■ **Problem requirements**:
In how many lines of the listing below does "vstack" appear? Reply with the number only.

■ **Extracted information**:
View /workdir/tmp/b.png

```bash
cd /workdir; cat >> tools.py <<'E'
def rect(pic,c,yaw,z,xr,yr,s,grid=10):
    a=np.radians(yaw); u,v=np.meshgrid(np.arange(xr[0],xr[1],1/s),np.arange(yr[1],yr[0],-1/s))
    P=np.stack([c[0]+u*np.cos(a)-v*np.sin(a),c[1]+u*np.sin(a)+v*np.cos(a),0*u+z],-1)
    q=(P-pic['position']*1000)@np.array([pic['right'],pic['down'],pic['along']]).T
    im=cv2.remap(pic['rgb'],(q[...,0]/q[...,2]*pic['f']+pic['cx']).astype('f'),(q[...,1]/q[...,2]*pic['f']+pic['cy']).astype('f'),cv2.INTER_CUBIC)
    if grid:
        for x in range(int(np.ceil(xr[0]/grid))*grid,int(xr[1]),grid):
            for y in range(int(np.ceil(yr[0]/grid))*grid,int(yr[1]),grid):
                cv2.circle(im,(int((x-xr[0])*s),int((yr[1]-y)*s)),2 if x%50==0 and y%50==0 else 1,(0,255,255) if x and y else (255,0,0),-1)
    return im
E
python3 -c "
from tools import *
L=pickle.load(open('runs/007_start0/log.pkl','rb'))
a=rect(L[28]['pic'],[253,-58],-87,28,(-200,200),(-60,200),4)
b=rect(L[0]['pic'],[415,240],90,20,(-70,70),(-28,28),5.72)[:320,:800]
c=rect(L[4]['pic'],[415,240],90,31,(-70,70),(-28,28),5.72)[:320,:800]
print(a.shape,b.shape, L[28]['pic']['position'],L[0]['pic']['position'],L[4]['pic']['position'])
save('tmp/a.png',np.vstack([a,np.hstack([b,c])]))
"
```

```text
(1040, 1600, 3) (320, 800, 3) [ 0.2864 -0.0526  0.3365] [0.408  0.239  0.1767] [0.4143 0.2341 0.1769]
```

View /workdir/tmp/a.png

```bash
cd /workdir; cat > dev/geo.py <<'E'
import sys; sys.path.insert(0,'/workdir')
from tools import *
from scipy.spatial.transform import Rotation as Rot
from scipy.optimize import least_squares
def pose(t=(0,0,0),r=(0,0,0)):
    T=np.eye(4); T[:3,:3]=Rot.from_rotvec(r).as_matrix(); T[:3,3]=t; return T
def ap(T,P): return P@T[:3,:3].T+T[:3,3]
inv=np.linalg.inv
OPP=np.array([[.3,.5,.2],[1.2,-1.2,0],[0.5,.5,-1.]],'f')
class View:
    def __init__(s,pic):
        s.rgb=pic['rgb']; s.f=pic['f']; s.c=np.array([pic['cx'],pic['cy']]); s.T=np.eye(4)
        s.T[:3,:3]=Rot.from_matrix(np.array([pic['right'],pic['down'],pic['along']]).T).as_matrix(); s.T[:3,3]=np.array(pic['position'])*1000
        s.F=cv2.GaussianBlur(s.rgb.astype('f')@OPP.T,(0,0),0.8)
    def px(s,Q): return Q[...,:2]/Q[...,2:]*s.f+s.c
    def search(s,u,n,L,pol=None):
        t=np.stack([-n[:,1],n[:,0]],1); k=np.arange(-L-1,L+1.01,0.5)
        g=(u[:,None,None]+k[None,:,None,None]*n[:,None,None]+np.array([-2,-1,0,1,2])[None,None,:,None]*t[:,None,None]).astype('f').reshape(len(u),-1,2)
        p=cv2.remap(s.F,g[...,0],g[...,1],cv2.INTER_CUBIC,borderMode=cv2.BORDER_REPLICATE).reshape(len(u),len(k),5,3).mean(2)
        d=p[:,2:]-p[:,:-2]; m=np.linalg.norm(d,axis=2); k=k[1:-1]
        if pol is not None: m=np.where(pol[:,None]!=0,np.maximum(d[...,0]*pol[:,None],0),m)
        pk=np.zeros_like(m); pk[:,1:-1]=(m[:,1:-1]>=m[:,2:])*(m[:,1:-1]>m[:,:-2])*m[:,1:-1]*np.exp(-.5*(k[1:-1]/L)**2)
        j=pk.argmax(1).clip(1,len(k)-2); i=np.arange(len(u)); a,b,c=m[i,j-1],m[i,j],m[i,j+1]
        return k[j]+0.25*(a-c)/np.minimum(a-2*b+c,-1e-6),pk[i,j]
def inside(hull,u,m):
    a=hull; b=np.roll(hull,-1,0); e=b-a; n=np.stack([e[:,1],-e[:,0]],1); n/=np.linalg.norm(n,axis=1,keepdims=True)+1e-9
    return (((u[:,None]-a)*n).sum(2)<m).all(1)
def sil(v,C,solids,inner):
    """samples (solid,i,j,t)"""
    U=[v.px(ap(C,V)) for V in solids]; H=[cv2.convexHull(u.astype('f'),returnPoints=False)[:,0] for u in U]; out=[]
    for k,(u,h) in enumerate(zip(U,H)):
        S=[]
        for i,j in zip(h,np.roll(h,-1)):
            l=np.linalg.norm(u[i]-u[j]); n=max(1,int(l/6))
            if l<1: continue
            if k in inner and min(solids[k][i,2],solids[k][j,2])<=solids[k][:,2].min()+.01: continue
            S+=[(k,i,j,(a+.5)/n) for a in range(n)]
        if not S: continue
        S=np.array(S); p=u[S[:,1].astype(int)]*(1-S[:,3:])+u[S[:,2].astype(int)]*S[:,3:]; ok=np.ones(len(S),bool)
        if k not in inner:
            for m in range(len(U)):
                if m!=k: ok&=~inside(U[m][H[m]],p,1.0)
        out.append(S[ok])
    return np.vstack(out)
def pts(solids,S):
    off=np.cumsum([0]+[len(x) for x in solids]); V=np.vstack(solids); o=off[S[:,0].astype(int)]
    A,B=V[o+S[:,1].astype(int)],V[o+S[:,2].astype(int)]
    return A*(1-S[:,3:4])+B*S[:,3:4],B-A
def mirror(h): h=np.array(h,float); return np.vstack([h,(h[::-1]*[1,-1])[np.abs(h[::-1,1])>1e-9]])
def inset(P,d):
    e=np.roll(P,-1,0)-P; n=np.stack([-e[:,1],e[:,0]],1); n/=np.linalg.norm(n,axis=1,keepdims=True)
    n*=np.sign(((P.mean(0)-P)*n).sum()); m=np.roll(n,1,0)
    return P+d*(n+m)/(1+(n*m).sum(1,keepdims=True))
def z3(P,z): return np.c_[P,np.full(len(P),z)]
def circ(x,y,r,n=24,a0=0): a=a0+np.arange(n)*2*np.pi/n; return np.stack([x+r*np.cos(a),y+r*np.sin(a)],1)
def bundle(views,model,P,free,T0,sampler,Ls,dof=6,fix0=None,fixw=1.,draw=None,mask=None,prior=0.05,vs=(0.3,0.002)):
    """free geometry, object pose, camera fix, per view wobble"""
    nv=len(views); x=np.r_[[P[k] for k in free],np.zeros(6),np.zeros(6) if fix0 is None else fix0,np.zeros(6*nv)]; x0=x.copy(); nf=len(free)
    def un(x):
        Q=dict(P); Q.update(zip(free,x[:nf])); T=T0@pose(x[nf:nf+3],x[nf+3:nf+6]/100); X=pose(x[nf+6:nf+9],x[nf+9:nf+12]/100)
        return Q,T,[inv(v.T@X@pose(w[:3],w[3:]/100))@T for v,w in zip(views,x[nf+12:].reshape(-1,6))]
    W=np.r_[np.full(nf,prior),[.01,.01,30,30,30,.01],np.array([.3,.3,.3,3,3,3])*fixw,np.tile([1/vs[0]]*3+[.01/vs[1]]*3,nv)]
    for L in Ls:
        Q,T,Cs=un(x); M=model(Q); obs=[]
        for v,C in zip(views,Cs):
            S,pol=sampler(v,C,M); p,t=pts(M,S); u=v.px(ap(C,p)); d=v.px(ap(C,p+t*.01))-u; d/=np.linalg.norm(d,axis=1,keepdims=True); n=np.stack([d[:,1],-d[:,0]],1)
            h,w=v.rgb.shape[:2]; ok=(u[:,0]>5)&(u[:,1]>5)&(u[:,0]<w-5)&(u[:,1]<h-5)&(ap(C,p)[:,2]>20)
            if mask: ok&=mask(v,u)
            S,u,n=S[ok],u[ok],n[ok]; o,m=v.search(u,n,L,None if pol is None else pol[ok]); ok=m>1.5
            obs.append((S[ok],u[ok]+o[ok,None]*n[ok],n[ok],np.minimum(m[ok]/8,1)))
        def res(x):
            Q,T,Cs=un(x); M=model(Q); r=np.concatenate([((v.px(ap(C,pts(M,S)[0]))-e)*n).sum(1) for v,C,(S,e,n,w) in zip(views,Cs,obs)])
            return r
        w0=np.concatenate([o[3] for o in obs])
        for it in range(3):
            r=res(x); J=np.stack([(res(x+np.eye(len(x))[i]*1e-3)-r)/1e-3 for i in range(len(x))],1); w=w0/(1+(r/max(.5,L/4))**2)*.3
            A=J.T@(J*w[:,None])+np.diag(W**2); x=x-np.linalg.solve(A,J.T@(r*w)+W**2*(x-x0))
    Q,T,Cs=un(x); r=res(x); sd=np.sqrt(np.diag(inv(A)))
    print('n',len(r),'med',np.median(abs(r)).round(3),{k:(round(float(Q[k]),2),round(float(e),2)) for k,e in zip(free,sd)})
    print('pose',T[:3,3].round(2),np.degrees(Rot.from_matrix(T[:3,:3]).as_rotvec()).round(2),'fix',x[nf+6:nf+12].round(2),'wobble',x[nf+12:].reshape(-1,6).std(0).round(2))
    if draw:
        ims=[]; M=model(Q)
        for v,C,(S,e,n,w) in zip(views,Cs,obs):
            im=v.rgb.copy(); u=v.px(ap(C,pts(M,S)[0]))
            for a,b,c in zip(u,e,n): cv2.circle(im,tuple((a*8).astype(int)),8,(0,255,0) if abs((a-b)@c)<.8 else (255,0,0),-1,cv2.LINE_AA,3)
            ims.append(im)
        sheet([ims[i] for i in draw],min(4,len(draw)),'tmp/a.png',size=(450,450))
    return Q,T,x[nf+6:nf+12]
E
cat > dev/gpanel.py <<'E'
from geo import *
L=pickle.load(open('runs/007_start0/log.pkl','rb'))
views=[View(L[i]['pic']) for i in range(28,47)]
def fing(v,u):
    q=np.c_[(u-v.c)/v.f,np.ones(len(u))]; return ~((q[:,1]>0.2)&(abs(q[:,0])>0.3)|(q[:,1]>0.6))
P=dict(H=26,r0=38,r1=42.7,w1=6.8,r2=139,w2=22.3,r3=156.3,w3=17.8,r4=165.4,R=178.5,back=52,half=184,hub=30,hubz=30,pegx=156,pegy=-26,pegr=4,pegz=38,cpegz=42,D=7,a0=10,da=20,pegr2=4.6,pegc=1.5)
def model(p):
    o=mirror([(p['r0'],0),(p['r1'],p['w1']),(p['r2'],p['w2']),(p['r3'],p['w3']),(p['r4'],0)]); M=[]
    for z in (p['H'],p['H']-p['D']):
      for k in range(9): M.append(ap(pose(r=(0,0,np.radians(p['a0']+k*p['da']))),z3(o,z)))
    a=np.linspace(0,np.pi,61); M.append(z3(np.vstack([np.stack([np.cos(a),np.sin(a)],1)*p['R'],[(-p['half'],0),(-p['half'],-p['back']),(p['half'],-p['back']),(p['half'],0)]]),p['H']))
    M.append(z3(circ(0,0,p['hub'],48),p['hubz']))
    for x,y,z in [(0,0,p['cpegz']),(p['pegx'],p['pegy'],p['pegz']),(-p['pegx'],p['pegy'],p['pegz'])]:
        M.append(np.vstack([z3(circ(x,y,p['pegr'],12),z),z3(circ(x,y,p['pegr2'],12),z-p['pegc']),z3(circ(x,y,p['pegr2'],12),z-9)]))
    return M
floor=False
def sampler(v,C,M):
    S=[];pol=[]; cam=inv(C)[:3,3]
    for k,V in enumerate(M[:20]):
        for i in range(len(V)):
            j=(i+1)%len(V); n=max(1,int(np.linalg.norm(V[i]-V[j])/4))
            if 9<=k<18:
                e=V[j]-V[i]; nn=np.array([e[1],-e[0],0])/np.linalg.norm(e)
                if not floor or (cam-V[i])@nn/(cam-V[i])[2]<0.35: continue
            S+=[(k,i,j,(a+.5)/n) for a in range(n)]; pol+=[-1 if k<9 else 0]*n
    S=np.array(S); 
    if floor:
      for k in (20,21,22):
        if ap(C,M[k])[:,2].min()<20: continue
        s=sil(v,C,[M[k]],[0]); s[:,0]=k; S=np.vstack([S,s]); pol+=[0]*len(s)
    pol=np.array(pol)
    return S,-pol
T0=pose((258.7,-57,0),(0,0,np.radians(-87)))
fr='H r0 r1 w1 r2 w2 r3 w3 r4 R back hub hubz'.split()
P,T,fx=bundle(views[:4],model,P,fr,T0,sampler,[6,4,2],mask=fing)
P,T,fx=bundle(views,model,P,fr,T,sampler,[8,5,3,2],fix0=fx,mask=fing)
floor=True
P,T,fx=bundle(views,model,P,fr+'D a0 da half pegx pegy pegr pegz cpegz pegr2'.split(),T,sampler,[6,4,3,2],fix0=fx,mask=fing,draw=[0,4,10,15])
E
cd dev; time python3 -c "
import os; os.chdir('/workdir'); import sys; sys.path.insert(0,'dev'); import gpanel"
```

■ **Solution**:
7